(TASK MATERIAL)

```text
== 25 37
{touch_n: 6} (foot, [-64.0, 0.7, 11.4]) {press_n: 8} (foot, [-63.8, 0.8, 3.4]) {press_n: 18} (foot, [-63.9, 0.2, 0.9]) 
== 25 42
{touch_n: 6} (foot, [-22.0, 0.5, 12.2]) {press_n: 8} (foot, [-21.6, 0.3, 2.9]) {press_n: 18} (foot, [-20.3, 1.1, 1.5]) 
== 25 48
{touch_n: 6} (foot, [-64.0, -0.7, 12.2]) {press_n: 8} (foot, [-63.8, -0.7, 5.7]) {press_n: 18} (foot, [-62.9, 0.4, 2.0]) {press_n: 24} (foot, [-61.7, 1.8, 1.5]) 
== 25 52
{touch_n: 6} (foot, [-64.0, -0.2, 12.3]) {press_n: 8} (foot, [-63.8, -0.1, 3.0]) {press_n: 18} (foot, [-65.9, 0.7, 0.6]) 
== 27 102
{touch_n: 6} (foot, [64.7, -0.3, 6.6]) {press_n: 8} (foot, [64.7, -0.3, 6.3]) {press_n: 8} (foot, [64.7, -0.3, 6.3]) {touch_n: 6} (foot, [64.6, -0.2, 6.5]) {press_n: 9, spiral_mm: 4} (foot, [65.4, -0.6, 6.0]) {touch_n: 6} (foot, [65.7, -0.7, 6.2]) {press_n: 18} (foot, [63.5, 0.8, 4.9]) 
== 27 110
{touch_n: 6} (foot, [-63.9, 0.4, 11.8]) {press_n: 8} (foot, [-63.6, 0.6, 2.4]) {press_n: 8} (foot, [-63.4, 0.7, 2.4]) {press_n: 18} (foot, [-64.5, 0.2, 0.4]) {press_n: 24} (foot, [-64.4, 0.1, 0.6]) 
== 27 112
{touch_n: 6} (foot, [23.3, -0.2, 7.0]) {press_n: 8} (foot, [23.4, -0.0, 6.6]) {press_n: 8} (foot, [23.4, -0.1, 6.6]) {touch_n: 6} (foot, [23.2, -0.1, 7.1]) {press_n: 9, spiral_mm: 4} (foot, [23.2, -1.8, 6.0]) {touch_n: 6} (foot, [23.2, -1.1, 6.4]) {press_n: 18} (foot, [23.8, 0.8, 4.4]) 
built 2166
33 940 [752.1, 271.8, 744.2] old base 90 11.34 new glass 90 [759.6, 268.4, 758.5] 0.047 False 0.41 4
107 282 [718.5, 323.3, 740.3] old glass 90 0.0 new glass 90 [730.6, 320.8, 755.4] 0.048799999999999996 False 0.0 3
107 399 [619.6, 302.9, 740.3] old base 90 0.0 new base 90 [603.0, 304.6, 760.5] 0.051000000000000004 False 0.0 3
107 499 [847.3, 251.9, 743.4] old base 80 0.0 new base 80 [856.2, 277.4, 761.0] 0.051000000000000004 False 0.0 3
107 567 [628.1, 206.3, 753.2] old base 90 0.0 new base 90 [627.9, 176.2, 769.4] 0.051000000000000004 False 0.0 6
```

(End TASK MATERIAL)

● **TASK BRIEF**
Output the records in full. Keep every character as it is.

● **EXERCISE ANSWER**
```text
== 25 37
{touch_n: 6} (foot, [-64.0, 0.7, 11.4]) {press_n: 8} (foot, [-63.8, 0.8, 3.4]) {press_n: 18} (foot, [-63.9, 0.2, 0.9]) 
== 25 42
{touch_n: 6} (foot, [-22.0, 0.5, 12.2]) {press_n: 8} (foot, [-21.6, 0.3, 2.9]) {press_n: 18} (foot, [-20.3, 1.1, 1.5]) 
== 25 48
{touch_n: 6} (foot, [-64.0, -0.7, 12.2]) {press_n: 8} (foot, [-63.8, -0.7, 5.7]) {press_n: 18} (foot, [-62.9, 0.4, 2.0]) {press_n: 24} (foot, [-61.7, 1.8, 1.5]) 
== 25 52
{touch_n: 6} (foot, [-64.0, -0.2, 12.3]) {press_n: 8} (foot, [-63.8, -0.1, 3.0]) {press_n: 18} (foot, [-65.9, 0.7, 0.6]) 
== 27 102
{touch_n: 6} (foot, [64.7, -0.3, 6.6]) {press_n: 8} (foot, [64.7, -0.3, 6.3]) {press_n: 8} (foot, [64.7, -0.3, 6.3]) {touch_n: 6} (foot, [64.6, -0.2, 6.5]) {press_n: 9, spiral_mm: 4} (foot, [65.4, -0.6, 6.0]) {touch_n: 6} (foot, [65.7, -0.7, 6.2]) {press_n: 18} (foot, [63.5, 0.8, 4.9]) 
== 27 110
{touch_n: 6} (foot, [-63.9, 0.4, 11.8]) {press_n: 8} (foot, [-63.6, 0.6, 2.4]) {press_n: 8} (foot, [-63.4, 0.7, 2.4]) {press_n: 18} (foot, [-64.5, 0.2, 0.4]) {press_n: 24} (foot, [-64.4, 0.1, 0.6]) 
== 27 112
{touch_n: 6} (foot, [23.3, -0.2, 7.0]) {press_n: 8} (foot, [23.4, -0.0, 6.6]) {press_n: 8} (foot, [23.4, -0.1, 6.6]) {touch_n: 6} (foot, [23.2, -0.1, 7.1]) {press_n: 9, spiral_mm: 4} (foot, [23.2, -1.8, 6.0]) {touch_n: 6} (foot, [23.2, -1.1, 6.4]) {press_n: 18} (foot, [23.8, 0.8, 4.4]) 
built 2166
33 940 [752.1, 271.8, 744.2] old base 90 11.34 new glass 90 [759.6, 268.4, 758.5] 0.047 False 0.41 4
107 282 [718.5, 323.3, 740.3] old glass 90 0.0 new glass 90 [730.6, 320.8, 755.4] 0.048799999999999996 False 0.0 3
107 399 [619.6, 302.9, 740.3] old base 90 0.0 new base 90 [603.0, 304.6, 760.5] 0.051000000000000004 False 0.0 3
107 499 [847.3, 251.9, 743.4] old base 80 0.0 new base 80 [856.2, 277.4, 761.0] 0.051000000000000004 False 0.0 3
107 567 [628.1, 206.3, 753.2] old base 90 0.0 new base 90 [627.9, 176.2, 769.4] 0.051000000000000004 False 0.0 6
```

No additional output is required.